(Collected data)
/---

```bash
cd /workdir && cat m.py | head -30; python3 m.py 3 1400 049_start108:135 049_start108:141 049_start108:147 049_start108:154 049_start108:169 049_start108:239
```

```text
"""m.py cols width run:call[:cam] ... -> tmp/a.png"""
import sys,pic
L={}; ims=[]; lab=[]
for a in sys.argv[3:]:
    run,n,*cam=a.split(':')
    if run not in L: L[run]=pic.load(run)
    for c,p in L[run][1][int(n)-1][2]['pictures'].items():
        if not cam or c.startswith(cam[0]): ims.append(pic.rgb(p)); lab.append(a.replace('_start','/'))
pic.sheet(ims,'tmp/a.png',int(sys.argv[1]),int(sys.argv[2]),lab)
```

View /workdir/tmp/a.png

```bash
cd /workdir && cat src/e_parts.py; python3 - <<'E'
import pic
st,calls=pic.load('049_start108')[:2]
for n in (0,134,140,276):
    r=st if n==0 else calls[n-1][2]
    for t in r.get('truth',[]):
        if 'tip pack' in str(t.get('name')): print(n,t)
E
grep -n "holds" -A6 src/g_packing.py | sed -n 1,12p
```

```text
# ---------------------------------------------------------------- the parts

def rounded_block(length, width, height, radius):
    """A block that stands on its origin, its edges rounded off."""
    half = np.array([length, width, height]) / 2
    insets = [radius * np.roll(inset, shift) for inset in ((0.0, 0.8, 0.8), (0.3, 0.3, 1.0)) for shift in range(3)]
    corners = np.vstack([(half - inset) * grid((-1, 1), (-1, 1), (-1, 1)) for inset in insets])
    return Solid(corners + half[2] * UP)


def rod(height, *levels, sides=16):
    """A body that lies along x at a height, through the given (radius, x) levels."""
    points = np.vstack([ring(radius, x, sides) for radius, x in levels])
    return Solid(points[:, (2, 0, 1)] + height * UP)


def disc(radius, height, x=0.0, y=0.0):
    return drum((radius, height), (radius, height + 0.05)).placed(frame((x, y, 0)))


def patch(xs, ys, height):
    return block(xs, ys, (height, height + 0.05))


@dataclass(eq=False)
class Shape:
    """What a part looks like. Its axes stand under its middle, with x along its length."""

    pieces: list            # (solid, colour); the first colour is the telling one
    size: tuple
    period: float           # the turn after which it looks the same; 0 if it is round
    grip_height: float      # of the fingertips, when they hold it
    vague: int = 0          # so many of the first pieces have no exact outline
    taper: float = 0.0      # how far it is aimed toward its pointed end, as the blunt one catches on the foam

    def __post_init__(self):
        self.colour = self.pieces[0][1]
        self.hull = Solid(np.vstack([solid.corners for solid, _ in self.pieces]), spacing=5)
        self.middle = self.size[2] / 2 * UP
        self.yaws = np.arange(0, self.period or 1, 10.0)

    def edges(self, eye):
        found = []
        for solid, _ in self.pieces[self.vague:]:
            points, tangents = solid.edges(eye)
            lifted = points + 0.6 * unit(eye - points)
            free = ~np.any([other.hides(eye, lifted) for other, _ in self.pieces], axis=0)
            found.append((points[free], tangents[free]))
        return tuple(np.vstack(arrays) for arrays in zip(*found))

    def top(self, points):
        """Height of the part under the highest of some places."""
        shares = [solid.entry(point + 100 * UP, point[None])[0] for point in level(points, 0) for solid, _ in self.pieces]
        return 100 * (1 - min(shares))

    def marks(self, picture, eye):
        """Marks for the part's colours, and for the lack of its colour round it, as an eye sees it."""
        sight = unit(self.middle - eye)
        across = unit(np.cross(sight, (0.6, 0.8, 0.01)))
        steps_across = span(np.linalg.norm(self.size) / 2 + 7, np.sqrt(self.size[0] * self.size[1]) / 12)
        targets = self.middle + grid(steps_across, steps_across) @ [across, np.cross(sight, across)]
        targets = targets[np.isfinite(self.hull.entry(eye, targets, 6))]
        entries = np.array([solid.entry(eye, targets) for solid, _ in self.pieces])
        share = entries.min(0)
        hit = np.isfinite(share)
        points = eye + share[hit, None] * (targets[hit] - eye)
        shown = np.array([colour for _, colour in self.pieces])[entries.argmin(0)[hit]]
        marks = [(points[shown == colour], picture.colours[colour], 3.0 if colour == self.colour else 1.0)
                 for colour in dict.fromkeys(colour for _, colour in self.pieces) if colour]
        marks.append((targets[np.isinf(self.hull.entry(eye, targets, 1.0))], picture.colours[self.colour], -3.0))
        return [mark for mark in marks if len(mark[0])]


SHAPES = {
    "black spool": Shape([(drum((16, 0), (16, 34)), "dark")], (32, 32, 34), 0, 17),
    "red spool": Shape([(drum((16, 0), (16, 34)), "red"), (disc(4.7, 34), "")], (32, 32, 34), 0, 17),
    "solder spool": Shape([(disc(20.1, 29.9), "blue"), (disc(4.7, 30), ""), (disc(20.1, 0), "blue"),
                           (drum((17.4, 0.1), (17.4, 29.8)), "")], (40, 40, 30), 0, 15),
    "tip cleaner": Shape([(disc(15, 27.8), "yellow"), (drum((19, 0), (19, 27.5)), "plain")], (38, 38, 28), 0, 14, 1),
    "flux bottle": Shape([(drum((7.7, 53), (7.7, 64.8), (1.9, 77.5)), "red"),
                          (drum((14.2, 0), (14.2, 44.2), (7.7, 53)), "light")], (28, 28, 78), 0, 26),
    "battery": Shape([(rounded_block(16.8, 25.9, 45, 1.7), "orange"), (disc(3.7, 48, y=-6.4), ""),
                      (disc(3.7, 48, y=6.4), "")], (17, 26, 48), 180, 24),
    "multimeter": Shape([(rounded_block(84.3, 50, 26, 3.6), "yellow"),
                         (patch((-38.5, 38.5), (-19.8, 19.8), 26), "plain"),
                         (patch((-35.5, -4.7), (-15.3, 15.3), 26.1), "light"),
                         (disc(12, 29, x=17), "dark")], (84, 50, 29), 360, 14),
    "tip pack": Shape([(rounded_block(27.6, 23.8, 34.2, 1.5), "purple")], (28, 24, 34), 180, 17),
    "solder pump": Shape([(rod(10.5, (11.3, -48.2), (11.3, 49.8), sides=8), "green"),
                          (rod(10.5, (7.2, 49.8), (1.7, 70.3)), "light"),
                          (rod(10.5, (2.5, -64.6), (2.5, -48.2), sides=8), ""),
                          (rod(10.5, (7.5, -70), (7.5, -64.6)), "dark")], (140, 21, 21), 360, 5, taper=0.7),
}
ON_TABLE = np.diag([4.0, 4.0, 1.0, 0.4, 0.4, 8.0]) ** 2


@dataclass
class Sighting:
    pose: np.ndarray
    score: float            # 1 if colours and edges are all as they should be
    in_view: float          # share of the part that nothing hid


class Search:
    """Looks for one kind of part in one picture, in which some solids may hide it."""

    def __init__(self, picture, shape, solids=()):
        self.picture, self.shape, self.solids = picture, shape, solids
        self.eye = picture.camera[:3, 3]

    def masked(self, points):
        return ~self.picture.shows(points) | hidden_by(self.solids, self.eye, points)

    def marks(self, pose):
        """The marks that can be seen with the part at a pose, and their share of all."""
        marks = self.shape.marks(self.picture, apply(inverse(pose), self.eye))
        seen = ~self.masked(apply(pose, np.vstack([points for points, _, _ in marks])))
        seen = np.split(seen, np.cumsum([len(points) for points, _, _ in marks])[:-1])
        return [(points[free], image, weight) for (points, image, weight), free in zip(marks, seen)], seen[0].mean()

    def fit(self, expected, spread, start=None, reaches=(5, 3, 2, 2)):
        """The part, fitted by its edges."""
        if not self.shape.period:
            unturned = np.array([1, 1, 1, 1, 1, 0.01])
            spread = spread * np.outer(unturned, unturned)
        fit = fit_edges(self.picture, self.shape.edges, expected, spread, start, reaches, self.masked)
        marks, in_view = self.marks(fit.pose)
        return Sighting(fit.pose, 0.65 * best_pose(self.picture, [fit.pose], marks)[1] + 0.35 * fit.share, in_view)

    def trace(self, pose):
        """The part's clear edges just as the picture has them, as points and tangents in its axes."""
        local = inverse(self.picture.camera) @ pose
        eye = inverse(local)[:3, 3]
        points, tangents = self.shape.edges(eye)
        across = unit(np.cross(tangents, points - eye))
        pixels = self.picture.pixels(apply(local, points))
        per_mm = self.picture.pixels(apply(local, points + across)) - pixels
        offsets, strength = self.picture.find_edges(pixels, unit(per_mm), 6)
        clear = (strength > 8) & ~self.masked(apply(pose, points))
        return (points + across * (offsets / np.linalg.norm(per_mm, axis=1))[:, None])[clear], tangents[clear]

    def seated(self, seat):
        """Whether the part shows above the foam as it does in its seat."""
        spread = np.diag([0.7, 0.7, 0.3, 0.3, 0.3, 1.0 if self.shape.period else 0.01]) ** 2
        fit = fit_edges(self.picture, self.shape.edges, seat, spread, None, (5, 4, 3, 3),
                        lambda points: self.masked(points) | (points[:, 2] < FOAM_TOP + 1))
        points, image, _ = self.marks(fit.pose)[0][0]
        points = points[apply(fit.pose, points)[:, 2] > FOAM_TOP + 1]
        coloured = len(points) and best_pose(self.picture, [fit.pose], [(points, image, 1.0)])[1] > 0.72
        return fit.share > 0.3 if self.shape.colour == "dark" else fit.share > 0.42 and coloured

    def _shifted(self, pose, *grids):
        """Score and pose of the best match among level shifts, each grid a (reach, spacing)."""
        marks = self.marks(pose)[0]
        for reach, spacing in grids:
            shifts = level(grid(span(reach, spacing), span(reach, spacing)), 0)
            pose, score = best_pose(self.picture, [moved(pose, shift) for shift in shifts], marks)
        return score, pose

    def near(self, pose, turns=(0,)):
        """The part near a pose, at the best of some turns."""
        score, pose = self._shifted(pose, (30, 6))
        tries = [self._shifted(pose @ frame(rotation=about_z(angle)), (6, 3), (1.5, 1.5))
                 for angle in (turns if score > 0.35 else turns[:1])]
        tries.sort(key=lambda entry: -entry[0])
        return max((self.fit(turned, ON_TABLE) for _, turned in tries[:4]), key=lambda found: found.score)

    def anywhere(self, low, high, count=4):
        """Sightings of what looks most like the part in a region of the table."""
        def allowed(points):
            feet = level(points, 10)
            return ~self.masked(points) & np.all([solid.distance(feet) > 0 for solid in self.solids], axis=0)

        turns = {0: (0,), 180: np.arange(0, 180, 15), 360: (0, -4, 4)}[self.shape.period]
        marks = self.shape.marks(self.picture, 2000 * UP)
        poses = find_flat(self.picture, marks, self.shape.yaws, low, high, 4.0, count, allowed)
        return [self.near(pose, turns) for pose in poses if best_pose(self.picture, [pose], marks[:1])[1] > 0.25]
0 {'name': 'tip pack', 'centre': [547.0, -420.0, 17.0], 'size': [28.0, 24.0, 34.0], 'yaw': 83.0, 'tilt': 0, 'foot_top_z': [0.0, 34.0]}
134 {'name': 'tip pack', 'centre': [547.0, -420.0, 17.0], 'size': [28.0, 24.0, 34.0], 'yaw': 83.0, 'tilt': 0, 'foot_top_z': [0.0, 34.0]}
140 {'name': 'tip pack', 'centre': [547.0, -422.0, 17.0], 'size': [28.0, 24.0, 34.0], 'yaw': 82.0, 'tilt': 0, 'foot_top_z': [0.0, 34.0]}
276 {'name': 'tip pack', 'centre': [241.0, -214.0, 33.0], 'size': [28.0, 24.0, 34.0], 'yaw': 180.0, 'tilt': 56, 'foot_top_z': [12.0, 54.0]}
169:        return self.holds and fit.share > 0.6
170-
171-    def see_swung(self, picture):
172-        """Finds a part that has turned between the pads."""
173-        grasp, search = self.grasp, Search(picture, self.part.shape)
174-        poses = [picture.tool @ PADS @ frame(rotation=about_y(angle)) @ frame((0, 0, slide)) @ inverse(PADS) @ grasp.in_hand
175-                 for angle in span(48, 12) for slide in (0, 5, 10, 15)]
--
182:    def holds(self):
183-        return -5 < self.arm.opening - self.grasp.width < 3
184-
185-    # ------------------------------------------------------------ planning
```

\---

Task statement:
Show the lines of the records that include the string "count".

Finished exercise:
    def anywhere(self, low, high, count=4):
        poses = find_flat(self.picture, marks, self.shape.yaws, low, high, 4.0, count, allowed)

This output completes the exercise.